Well, I was born in Ulan-Ude,
the small provincial (in the best meaning of the word) town, where Buryats and
Russians have been living peacefully since the 18th century when the tribe of
Buryats moved from Mongolia and joined Russia. So I am of Mongolian decent and
have a drop of Chenghis-Khan's blood in me. I am not that cruel, though :-). As
you probably are aware, the nations and peoples of the former Soviet Union had
a kind of common past and culture which is better described as Soviet rather than
Russian, so I don't speak the Buryat language as my parents never did. And that
is what I sometimes regret.
Here there is a curious mix of cultures; Christian
Orthodoxy coexists with the Tibetan branch of Buddhism. As for me, I cannot say
I am a practicing Buddhist, rather have own ideas on spiritual side of life, and,
though they have no classification, they are strong and I follow them firmly.
My
parents are alive and well, thanks God, they are as young as 55 both and live
here in Ulan-Ude. My Mom is a college teacher, a vice head of the college; she
is still working. My Father is a colonel; he worked at the Ministry of Inner Affairs
of the Republic and is retired now as they get retired earlier than others.
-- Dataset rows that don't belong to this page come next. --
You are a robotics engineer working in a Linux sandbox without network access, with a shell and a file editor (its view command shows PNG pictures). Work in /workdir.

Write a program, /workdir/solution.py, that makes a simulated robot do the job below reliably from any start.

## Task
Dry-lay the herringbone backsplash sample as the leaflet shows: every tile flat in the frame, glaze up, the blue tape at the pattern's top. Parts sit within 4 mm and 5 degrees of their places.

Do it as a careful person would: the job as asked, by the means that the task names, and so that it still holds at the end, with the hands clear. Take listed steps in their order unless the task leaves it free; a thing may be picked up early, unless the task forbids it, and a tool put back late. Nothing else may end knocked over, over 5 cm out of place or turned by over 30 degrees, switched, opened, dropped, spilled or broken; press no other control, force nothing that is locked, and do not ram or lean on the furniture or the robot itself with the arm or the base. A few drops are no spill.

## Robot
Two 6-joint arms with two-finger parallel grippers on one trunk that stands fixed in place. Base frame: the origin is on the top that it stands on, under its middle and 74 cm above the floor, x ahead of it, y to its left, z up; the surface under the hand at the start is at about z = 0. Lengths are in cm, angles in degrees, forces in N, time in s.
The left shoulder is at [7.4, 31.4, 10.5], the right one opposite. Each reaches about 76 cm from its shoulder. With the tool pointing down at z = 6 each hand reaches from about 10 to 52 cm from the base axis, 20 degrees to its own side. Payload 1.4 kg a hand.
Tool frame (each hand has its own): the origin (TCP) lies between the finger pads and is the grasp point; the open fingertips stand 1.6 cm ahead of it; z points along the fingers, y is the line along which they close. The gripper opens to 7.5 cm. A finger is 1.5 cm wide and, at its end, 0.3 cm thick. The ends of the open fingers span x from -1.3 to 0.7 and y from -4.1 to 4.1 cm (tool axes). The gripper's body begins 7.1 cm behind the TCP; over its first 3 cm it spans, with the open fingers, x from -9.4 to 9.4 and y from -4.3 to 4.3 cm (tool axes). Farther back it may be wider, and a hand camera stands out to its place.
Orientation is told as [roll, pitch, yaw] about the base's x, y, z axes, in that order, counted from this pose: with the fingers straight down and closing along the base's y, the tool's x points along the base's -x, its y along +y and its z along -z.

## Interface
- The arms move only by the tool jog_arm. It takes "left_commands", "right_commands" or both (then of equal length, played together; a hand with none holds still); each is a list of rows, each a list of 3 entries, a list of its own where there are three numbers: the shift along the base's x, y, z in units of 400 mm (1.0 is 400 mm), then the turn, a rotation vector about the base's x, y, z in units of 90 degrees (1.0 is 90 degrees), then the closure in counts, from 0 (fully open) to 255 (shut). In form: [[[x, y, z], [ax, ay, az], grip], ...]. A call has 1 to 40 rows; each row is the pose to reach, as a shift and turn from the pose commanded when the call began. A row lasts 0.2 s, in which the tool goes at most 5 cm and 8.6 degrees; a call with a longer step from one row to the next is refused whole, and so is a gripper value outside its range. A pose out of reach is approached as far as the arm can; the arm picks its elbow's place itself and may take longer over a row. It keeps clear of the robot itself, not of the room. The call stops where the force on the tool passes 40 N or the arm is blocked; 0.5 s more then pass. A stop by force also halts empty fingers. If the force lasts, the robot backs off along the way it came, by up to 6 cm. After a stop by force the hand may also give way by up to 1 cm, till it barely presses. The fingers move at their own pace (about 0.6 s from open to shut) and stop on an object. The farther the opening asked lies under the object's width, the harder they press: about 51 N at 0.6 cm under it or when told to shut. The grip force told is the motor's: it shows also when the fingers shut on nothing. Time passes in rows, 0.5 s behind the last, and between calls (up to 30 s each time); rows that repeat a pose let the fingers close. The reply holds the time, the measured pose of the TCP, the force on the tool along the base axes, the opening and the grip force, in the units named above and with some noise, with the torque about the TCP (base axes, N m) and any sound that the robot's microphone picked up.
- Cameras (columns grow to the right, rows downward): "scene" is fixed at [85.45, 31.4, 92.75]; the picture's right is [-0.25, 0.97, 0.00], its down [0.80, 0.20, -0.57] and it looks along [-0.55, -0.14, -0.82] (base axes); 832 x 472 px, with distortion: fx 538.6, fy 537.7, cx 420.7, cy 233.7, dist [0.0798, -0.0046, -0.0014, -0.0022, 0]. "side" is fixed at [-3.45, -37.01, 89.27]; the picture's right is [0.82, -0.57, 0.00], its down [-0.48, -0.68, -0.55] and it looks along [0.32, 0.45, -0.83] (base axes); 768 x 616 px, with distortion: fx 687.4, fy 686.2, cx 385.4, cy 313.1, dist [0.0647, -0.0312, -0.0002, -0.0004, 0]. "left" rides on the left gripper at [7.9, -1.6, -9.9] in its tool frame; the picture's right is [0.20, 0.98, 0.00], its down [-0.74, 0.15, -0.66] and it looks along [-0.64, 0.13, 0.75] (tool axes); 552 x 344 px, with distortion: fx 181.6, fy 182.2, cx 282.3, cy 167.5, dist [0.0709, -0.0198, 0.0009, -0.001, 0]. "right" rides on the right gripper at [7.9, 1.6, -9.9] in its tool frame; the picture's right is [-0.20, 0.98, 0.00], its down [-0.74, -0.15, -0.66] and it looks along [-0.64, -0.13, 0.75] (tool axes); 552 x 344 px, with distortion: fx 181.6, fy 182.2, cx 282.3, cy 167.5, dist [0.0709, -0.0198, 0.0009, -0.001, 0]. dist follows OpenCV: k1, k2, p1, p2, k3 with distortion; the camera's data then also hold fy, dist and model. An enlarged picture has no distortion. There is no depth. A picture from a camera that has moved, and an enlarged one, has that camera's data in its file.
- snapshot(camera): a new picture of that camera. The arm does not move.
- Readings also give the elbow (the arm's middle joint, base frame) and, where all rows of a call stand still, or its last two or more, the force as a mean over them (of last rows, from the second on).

I
am grateful to them; they taught me much, even only with mere being themselves,
and the older I am getting the clearer I see their weaknesses which makes me love
them stronger. I live separately but try to visit them whenever it is possible.
I
am 2 years older than my sister. Though the difference is not big, I have always
felt an "elder sister", being extremely responsible and protective.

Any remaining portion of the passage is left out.